In a small bowl, whisk together oil, Greek seasoning, garlic salt/powder and pepper. Brush each triangle with oil mixture. Lightly sprinkle with salt (use a little extra if you’re using garlic powder instead of garlic salt).

Bake for 6-8 minutes, or until lightly browned and crisp, careful not to burn.



The benefits of whole grains most documented by repeated studies include:

  • stroke risk reduced 30-36%
  • type 2 diabetes risk reduced 21-30%
  • heart disease risk reduced 25-28%
  • better weight maintenance

Other benefits indicated by recent studies include:

  • reduced risk of asthma
  • healthier carotid arteries
  • reduction of inflammatory disease risk
  • lower risk of colorectal cancer
  • healthier blood pressure levels
  • less gum disease and tooth loss

* Brown rice 5g per cup

* Couscous 6g protein per cup

* Quinoa 8g protein per cup

Quinoa: Protein is made out of amino acids. Some of them are termed “essential” because we cannot produce them and need to get them from the diet.

If a food contains all the essential amino acids, it is seen as a “complete” protein.

The problem is that many plant foods are deficient in certain essential amino acids, such as Lysine.

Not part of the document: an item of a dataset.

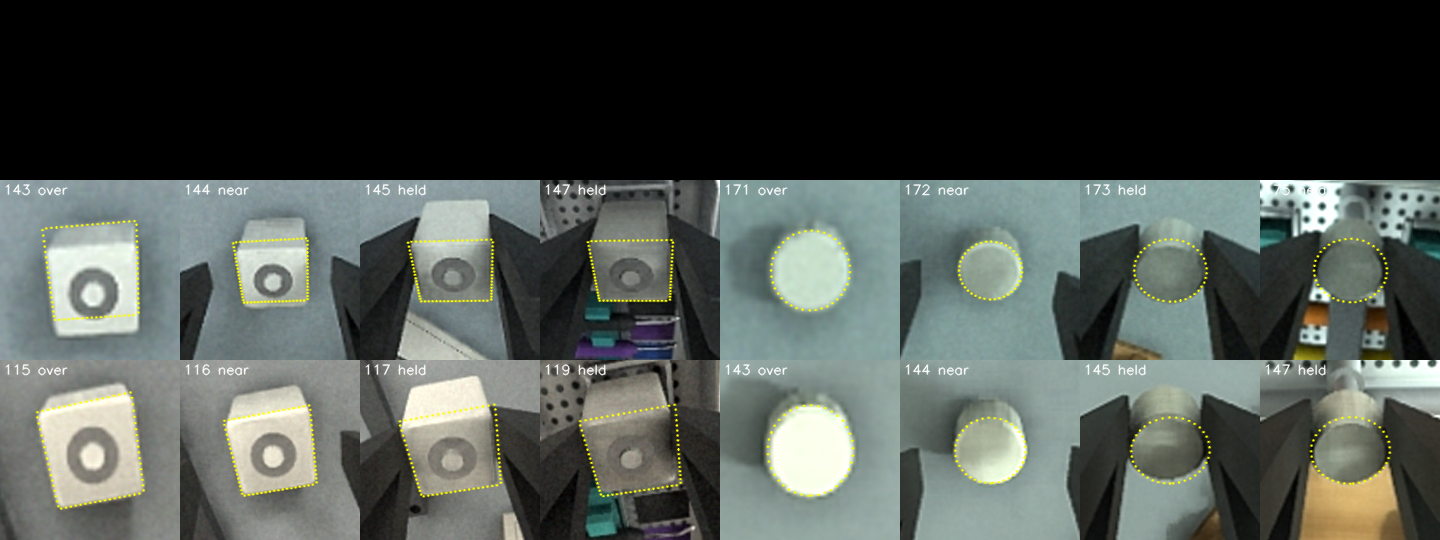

However… quinoa is an exception to this, being particularly high in in all the essential amino acids. For this reason, quinoa is an excellent source of protein. It has both more and better protein than most grains.

Try this recipe:

Beet, Blood Orange, Kumquat, and Quinoa Salad


  • Dressing:
  • 1/4 cup finely chopped green onions
  • 2 teaspoons grated blood orange rind
  • 1 teaspoon grated lemon rind
  • 2 tablespoons blood orange juice
  • 1 tablespoon fresh lemon juice
  • 2 teaspoons finely chopped cilantro
  • 1/4 teaspoon salt
  • 1/4 teaspoon ground coriander
  • 1/4 teaspoon ground cumin
  • 1/4 teaspoon paprika
  • 3 tablespoons extra-virgin olive oil
  • Salad:
  • 1 cup uncooked quinoa
  • 1 3/4 cups water
  • 1/2 teaspoon salt, divided
  • 1 cup blood orange sections, chopped (about 4 medium)
  • 1 cup diced peeled avocado
  • 6 whole kumquats, seeded and sliced
  • 2 medium beets, cooked and cut into wedges


  1. To prepare dressing, combine first 10 ingredients in a medium bowl, stirring with a whisk. Gradually add oil, stirring constantly with a whisk. Set aside.
  2. To prepare salad, place quinoa in a fine sieve, and place sieve in a large bowl. Cover quinoa with water. Using your hands, rub grains together for 30 seconds; rinse and drain. Repeat procedure twice. Drain well.
  3. Combine 1 3/4 cups water, quinoa, and 1/4 teaspoon salt in a medium saucepan; bring to a boil. Cover, reduce heat, and simmer for 10 minutes or until liquid is absorbed. Remove from heat; fluff with a fork. Combine quinoa, remaining 1/4 teaspoon salt, blood orange sections, avocado, and kumquats in a large bowl, tossing gently to combine. Add dressing; toss gently to coat salad. Spoon 1 cup salad onto each of 4 plates; top each serving with about 1/2 cup beets.

Nutritional Information

Amount per serving

  • Calories 442
  • Fat 20.7 g
  • Sat-fat 2.7 g
  • Mono-fat 12.3 g
  • Poly-fat 2.1 g
  • Protein 9.1 g
  • Carbohydrate 58 g
  • Fiber 10.7 g
  • Cholesterol 0.0 mg
  • Iron 3.9 mg
  • Sodium 486 mg
  • Calcium 117 mg

Making sure that you eat a variety of beans, nuts, seeds, and grains can help ensure not only that you get enough protein but also a well-rounded source of protein. Generally speaking you should get around 50 grams or more of protein each day, and if you exercise then you need even more. Many doctors and health experts recommend striving for 25 grams of protein at each meal.